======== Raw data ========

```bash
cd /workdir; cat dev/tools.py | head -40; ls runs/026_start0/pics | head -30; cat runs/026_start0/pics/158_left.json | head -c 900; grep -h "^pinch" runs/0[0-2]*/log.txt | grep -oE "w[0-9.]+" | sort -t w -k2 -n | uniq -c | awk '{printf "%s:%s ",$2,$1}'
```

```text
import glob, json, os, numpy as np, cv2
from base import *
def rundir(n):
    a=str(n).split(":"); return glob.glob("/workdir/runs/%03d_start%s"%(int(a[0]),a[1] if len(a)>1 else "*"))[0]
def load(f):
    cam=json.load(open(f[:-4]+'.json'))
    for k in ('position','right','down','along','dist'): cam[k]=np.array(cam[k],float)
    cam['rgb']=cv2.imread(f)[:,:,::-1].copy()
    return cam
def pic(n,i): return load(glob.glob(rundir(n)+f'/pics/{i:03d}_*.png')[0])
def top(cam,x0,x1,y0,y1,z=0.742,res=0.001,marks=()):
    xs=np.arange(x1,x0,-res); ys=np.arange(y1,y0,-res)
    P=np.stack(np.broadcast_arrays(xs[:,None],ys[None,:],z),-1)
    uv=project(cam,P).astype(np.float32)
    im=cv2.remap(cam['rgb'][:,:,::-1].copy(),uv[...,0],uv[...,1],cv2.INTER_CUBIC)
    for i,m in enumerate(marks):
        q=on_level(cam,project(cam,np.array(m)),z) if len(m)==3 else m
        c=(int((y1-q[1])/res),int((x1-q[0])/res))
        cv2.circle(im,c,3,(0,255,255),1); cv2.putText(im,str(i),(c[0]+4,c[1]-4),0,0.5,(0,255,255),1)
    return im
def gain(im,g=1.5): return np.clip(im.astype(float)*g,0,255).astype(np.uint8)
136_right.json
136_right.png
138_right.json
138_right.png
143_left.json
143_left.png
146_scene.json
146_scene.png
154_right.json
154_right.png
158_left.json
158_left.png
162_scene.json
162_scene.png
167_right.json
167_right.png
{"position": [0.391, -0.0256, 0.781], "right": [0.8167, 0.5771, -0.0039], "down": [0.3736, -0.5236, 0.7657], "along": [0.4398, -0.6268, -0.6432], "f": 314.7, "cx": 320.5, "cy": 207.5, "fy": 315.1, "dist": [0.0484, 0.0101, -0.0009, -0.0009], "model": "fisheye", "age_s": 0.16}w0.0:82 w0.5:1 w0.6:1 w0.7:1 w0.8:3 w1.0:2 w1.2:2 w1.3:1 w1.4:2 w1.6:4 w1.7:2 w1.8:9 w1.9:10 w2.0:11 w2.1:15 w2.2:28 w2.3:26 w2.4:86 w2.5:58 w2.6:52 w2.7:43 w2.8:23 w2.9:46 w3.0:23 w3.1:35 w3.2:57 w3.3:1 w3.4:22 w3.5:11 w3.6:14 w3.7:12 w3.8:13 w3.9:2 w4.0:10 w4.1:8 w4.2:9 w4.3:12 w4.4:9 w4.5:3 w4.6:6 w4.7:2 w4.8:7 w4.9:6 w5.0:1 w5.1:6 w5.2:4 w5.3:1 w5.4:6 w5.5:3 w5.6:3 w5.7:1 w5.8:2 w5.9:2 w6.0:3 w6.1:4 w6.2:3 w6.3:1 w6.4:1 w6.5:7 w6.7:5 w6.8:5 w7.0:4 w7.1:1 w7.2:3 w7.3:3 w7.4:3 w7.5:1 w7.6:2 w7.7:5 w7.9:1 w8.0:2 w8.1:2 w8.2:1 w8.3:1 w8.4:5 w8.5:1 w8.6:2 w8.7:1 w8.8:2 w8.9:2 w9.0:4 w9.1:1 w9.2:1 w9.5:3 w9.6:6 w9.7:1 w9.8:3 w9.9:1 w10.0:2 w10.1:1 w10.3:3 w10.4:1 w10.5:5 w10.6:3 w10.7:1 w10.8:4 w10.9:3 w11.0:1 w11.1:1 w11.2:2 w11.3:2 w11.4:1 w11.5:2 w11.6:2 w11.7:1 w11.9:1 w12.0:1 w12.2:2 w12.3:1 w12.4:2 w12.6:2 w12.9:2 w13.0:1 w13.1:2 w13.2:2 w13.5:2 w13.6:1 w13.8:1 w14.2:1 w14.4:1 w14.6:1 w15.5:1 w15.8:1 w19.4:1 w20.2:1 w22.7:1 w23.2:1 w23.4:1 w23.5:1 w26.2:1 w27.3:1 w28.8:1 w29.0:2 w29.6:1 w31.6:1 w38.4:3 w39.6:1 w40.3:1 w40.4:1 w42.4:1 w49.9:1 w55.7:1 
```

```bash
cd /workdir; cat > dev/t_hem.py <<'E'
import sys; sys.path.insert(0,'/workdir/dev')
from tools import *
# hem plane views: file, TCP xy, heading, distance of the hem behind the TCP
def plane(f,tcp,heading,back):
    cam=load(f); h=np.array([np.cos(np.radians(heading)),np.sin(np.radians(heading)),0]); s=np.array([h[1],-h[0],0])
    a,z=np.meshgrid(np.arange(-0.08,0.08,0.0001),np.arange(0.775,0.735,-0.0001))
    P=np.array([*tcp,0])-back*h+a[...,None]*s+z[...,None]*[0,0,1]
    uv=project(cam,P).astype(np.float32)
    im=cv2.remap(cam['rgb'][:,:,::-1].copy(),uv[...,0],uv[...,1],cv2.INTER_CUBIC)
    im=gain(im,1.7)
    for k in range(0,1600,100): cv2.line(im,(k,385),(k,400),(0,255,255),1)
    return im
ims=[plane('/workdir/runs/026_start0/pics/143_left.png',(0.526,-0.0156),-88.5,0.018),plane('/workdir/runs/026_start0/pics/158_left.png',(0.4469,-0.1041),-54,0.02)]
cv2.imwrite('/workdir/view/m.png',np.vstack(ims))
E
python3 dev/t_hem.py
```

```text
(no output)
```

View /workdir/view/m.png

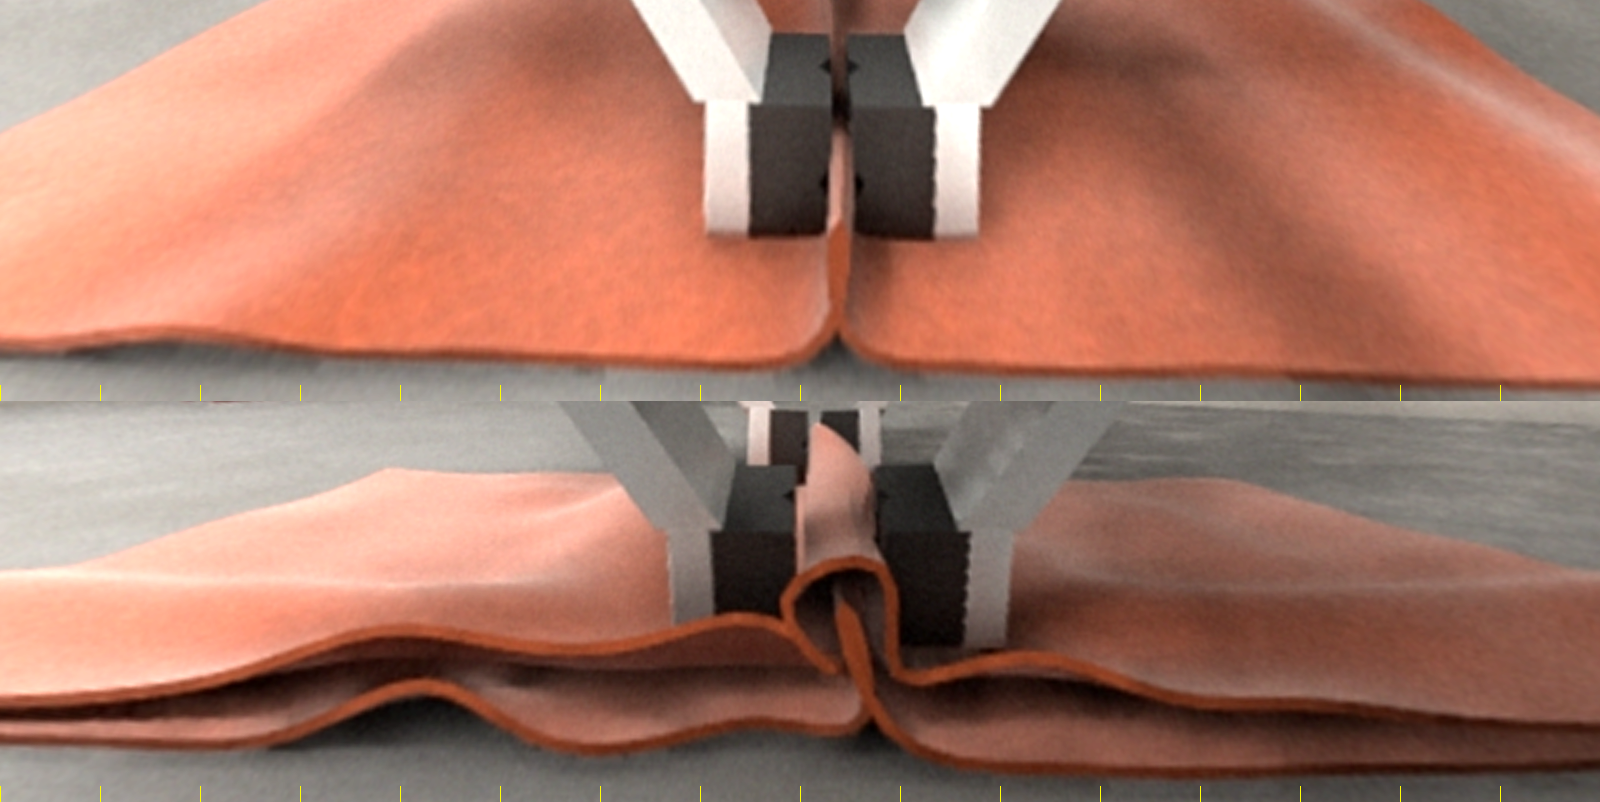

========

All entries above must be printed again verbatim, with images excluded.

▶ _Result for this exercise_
```bash
cd /workdir; cat dev/tools.py | head -40; ls runs/026_start0/pics | head -30; cat runs/026_start0/pics/158_left.json | head -c 900; grep -h "^pinch" runs/0[0-2]*/log.txt | grep -oE "w[0-9.]+" | sort -t w -k2 -n | uniq -c | awk '{printf "%s:%s ",$2,$1}'
```

```text
import glob, json, os, numpy as np, cv2
from base import *
def rundir(n):
    a=str(n).split(":"); return glob.glob("/workdir/runs/%03d_start%s"%(int(a[0]),a[1] if len(a)>1 else "*"))[0]
def load(f):
    cam=json.load(open(f[:-4]+'.json'))
    for k in ('position','right','down','along','dist'): cam[k]=np.array(cam[k],float)
    cam['rgb']=cv2.imread(f)[:,:,::-1].copy()
    return cam
def pic(n,i): return load(glob.glob(rundir(n)+f'/pics/{i:03d}_*.png')[0])
def top(cam,x0,x1,y0,y1,z=0.742,res=0.001,marks=()):
    xs=np.arange(x1,x0,-res); ys=np.arange(y1,y0,-res)
    P=np.stack(np.broadcast_arrays(xs[:,None],ys[None,:],z),-1)
    uv=project(cam,P).astype(np.float32)
    im=cv2.remap(cam['rgb'][:,:,::-1].copy(),uv[...,0],uv[...,1],cv2.INTER_CUBIC)
    for i,m in enumerate(marks):
        q=on_level(cam,project(cam,np.array(m)),z) if len(m)==3 else m
        c=(int((y1-q[1])/res),int((x1-q[0])/res))
        cv2.circle(im,c,3,(0,255,255),1); cv2.putText(im,str(i),(c[0]+4,c[1]-4),0,0.5,(0,255,255),1)
    return im
def gain(im,g=1.5): return np.clip(im.astype(float)*g,0,255).astype(np.uint8)
136_right.json
136_right.png
138_right.json
138_right.png
143_left.json
143_left.png
146_scene.json
146_scene.png
154_right.json
154_right.png
158_left.json
158_left.png
162_scene.json
162_scene.png
167_right.json
167_right.png
{"position": [0.391, -0.0256, 0.781], "right": [0.8167, 0.5771, -0.0039], "down": [0.3736, -0.5236, 0.7657], "along": [0.4398, -0.6268, -0.6432], "f": 314.7, "cx": 320.5, "cy": 207.5, "fy": 315.1, "dist": [0.0484, 0.0101, -0.0009, -0.0009], "model": "fisheye", "age_s": 0.16}w0.0:82 w0.5:1 w0.6:1 w0.7:1 w0.8:3 w1.0:2 w1.2:2 w1.3:1 w1.4:2 w1.6:4 w1.7:2 w1.8:9 w1.9:10 w2.0:11 w2.1:15 w2.2:28 w2.3:26 w2.4:86 w2.5:58 w2.6:52 w2.7:43 w2.8:23 w2.9:46 w3.0:23 w3.1:35 w3.2:57 w3.3:1 w3.4:22 w3.5:11 w3.6:14 w3.7:12 w3.8:13 w3.9:2 w4.0:10 w4.1:8 w4.2:9 w4.3:12 w4.4:9 w4.5:3 w4.6:6 w4.7:2 w4.8:7 w4.9:6 w5.0:1 w5.1:6 w5.2:4 w5.3:1 w5.4:6 w5.5:3 w5.6:3 w5.7:1 w5.8:2 w5.9:2 w6.0:3 w6.1:4 w6.2:3 w6.3:1 w6.4:1 w6.5:7 w6.7:5 w6.8:5 w7.0:4 w7.1:1 w7.2:3 w7.3:3 w7.4:3 w7.5:1 w7.6:2 w7.7:5 w7.9:1 w8.0:2 w8.1:2 w8.2:1 w8.3:1 w8.4:5 w8.5:1 w8.6:2 w8.7:1 w8.8:2 w8.9:2 w9.0:4 w9.1:1 w9.2:1 w9.5:3 w9.6:6 w9.7:1 w9.8:3 w9.9:1 w10.0:2 w10.1:1 w10.3:3 w10.4:1 w10.5:5 w10.6:3 w10.7:1 w10.8:4 w10.9:3 w11.0:1 w11.1:1 w11.2:2 w11.3:2 w11.4:1 w11.5:2 w11.6:2 w11.7:1 w11.9:1 w12.0:1 w12.2:2 w12.3:1 w12.4:2 w12.6:2 w12.9:2 w13.0:1 w13.1:2 w13.2:2 w13.5:2 w13.6:1 w13.8:1 w14.2:1 w14.4:1 w14.6:1 w15.5:1 w15.8:1 w19.4:1 w20.2:1 w22.7:1 w23.2:1 w23.4:1 w23.5:1 w26.2:1 w27.3:1 w28.8:1 w29.0:2 w29.6:1 w31.6:1 w38.4:3 w39.6:1 w40.3:1 w40.4:1 w42.4:1 w49.9:1 w55.7:1 
```

```bash
cd /workdir; cat > dev/t_hem.py <<'E'
import sys; sys.path.insert(0,'/workdir/dev')
from tools import *
# hem plane views: file, TCP xy, heading, distance of the hem behind the TCP
def plane(f,tcp,heading,back):
    cam=load(f); h=np.array([np.cos(np.radians(heading)),np.sin(np.radians(heading)),0]); s=np.array([h[1],-h[0],0])
    a,z=np.meshgrid(np.arange(-0.08,0.08,0.0001),np.arange(0.775,0.735,-0.0001))
    P=np.array([*tcp,0])-back*h+a[...,None]*s+z[...,None]*[0,0,1]
    uv=project(cam,P).astype(np.float32)
    im=cv2.remap(cam['rgb'][:,:,::-1].copy(),uv[...,0],uv[...,1],cv2.INTER_CUBIC)
    im=gain(im,1.7)
    for k in range(0,1600,100): cv2.line(im,(k,385),(k,400),(0,255,255),1)
    return im
ims=[plane('/workdir/runs/026_start0/pics/143_left.png',(0.526,-0.0156),-88.5,0.018),plane('/workdir/runs/026_start0/pics/158_left.png',(0.4469,-0.1041),-54,0.02)]
cv2.imwrite('/workdir/view/m.png',np.vstack(ims))
E
python3 dev/t_hem.py
```

```text
(no output)
```

View /workdir/view/m.png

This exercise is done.